In his book The Rational Optimist, Matt Ridley writes that "Life is getting better -- and at an accelerating rate." There are ups and downs, recessions and wars, famines and floods. But for most people most of the time, things get better. "Food availability, income, and life span are up," he explains, "disease, child mortality, and violence are down -- all across the globe."

How many of us notice it? Few, as Ridley points out. The pessimists get the most attention. And since we adapt and become accustomed to circumstances around us, progress is overlooked even when it's life-changing.

Last week, Atlantic writer Derek Thompson shared some great information showing just how much the American economy has prospered over the years. "This is our story today," he wrote. "It is a story about how spending on food and clothing went from half the family budget in 1900 to less than a fifth in 2000. It is a story about how a nation that feels poor got so rich."

Using Census Bureau data, Thompson showed how the percentage of income an average American household spends on various goods changed from 1901 to 2003 (the latest year data are available). It's fascinating stuff. I've re-created it here:


Source: Census Bureau.

To me, two things pop out from this chart.

First is the deflation in relation to income of food and apparel (and most consumer goods, for that matter, which aren't broken out here). Yes, there has been inflation over the last century -- so much that any time inflation is discussed someone feels obligated to point out that a dollar has been devalued by well over 90% in the last century. That's true. But inflation has pushed average wages up by a far greater amount, causing the share of income spent on most consumer goods to plunge. The average household spent 43% of their income on food in 1900, 30% in 1950, and 13% in 2003. Similar data from a 2010 Census survey suggest (link opens PDF file) the figure fell to 12.7% in 2010.
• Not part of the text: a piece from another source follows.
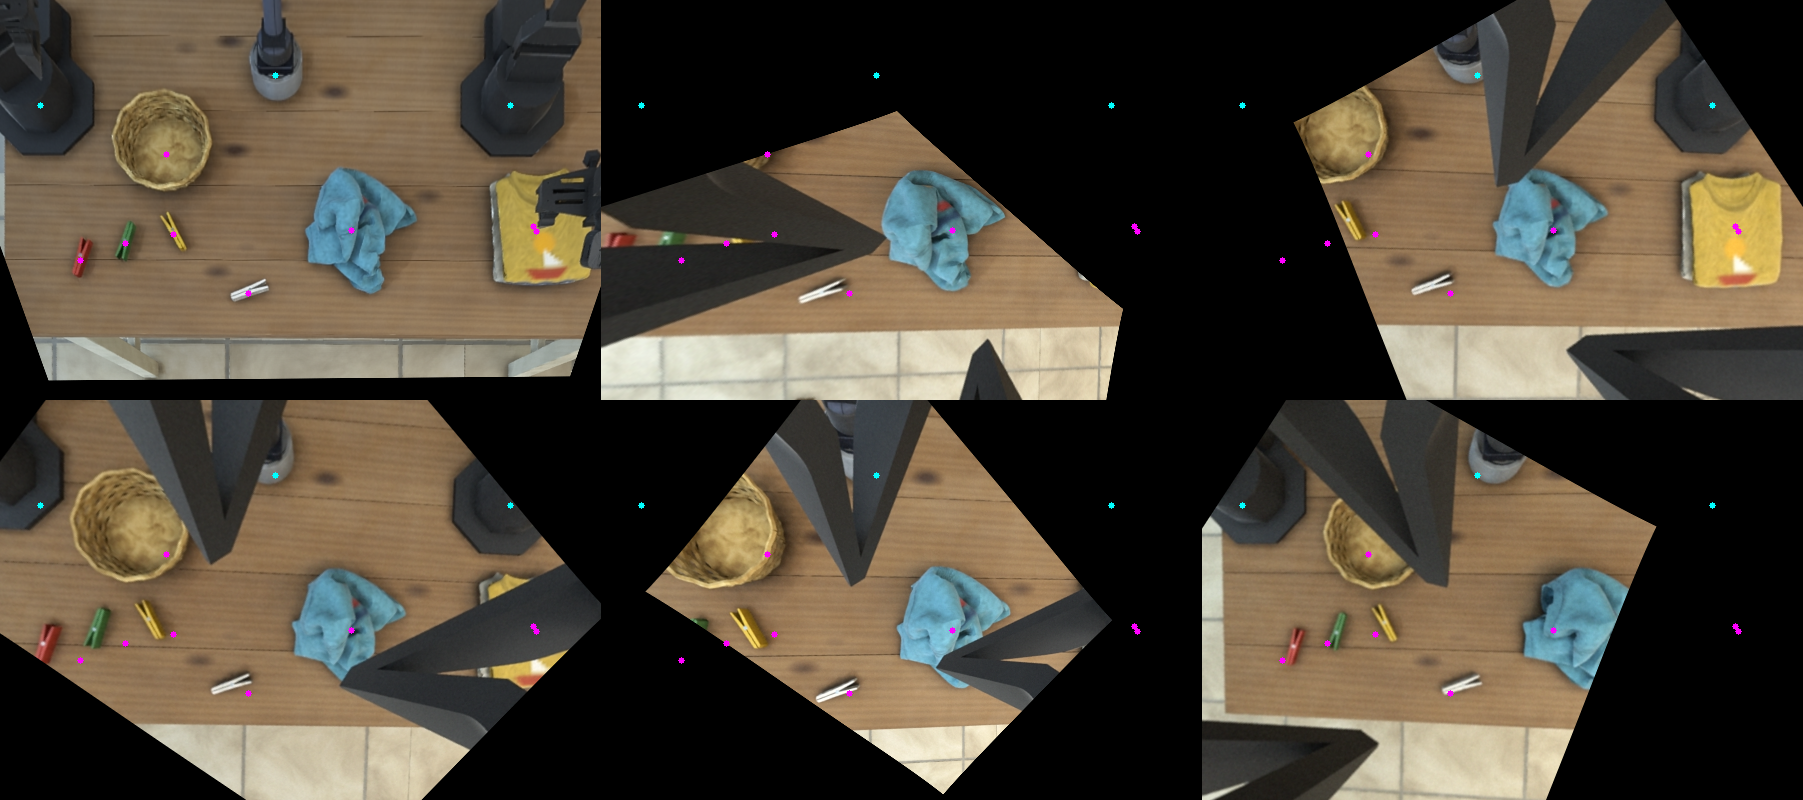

Such shifts are often missed when discussing inflation and wealth. At an investment conference two years ago, Berkshire Hathaway (NYSE: BRK-B) Vice Chairman Charlie Munger remarked: "I remember the $0.05 hamburger and a $0.40-per-hour minimum wage, so I've seen a tremendous amount of inflation in my lifetime. Did it ruin the investment climate? I think not."

Later that day, a questioner asked Munger about inflation's "devastation" over the past half-century. In 1950, a corned-beef sandwich at a local diner cost $0.55, the questioner noted. Today it's $10. How can a country be anything but a failure when its currency loses 95% of its value to inflation, he wondered.

"If you think the past half-century was bad, you will have serious problems in life," Munger replied. "Despite inflation, we've been a huge success. Real GDP has grown 2% per year per capita. That's fantastic. The period you describe as miserable was a tremendous time for the American economy. You've described success."

Real disposable income per capita -- that's after-tax income adjusted for inflation -- has increased threefold since the early 1950s. Yes, a corned-beef sandwich may have cost $0.55 in 1950, but the average household income back then was just $3,900 a year. Today, the average household earns that much every three weeks.

Inflation has, of course, run faster than average income growth from time to time. Right now is one of those times; average incomes have not kept up with inflation over the past year. Yet as painful as that decline is, it's not hard to make an argument that the average worker is still far better off today than they were for the majority of the 20th century -- a period of economic nostalgia for many these days.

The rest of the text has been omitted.